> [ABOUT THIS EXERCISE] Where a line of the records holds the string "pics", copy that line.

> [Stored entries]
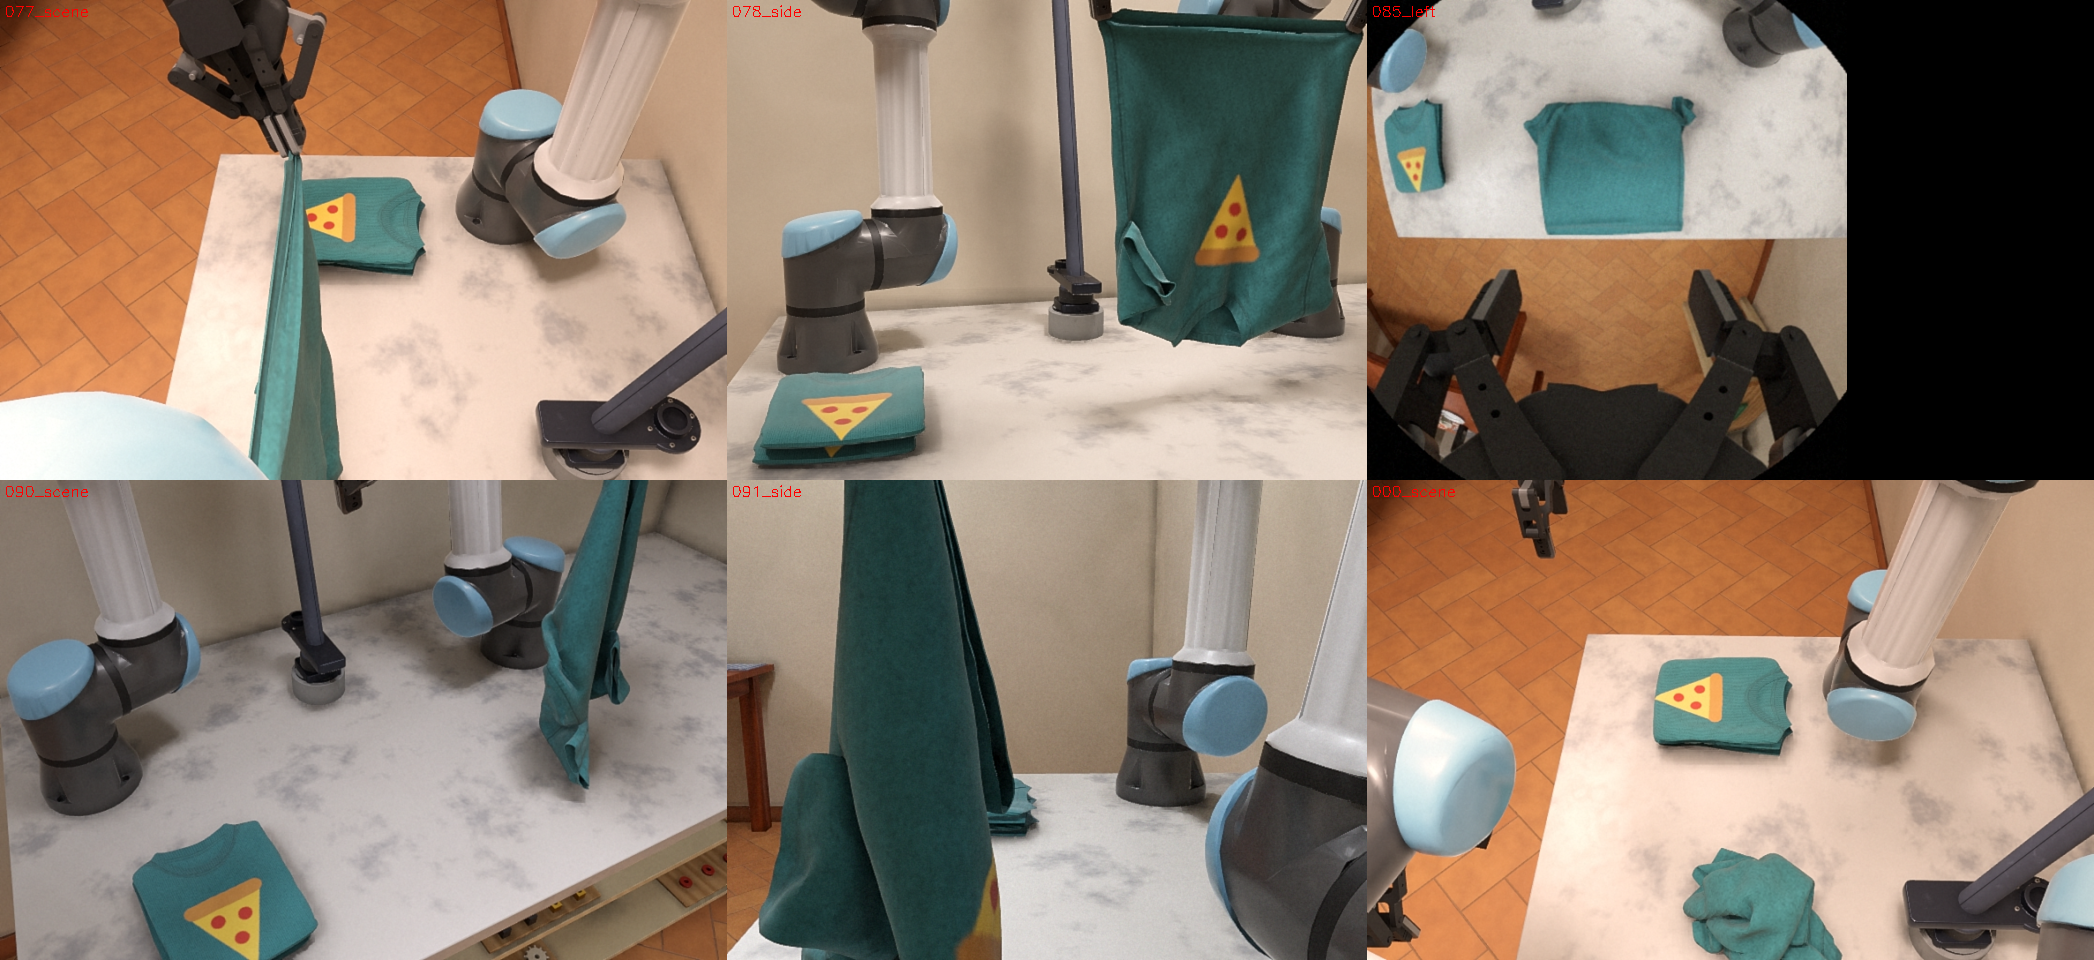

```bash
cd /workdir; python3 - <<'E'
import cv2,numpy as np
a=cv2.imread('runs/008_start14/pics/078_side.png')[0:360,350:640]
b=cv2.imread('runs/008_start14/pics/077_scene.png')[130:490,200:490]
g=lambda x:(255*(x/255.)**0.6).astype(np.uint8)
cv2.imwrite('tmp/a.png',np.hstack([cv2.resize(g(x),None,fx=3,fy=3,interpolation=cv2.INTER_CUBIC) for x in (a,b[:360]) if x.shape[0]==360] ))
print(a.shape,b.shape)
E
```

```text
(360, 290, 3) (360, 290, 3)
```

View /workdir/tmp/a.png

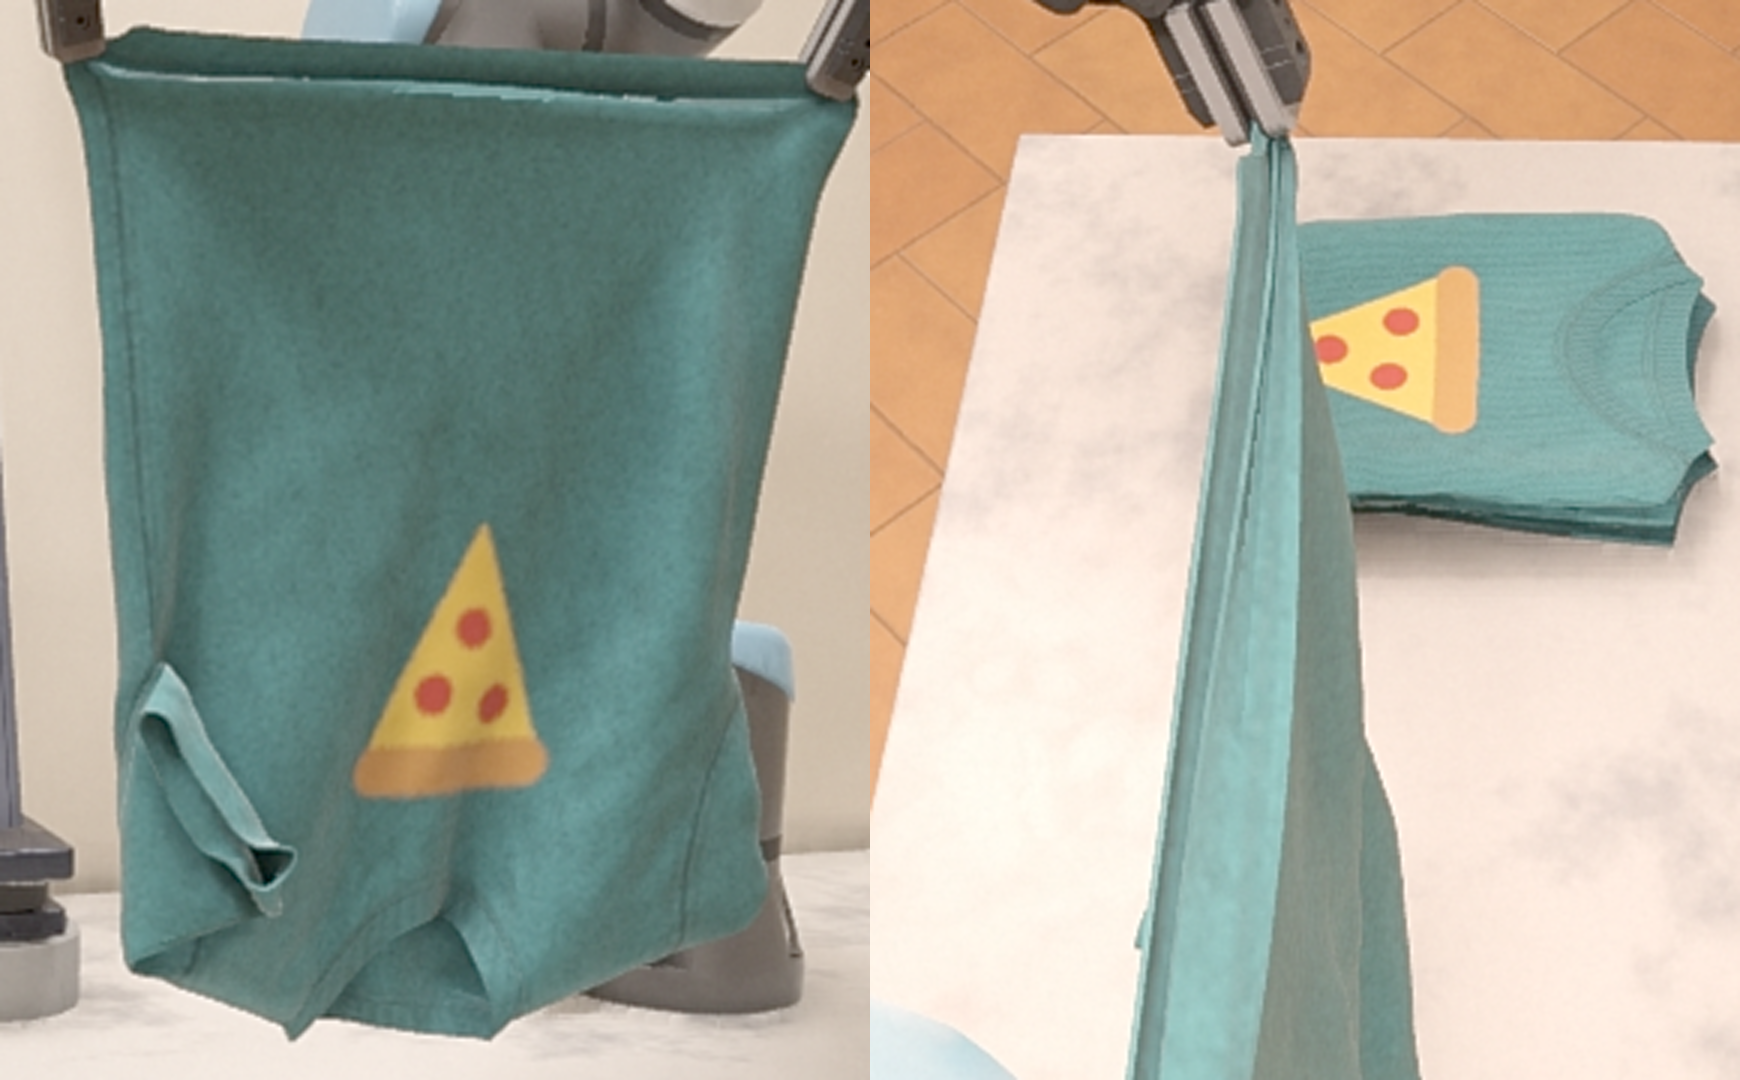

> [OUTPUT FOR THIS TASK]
a=cv2.imread('runs/008_start14/pics/078_side.png')[0:360,350:640]
b=cv2.imread('runs/008_start14/pics/077_scene.png')[130:490,200:490]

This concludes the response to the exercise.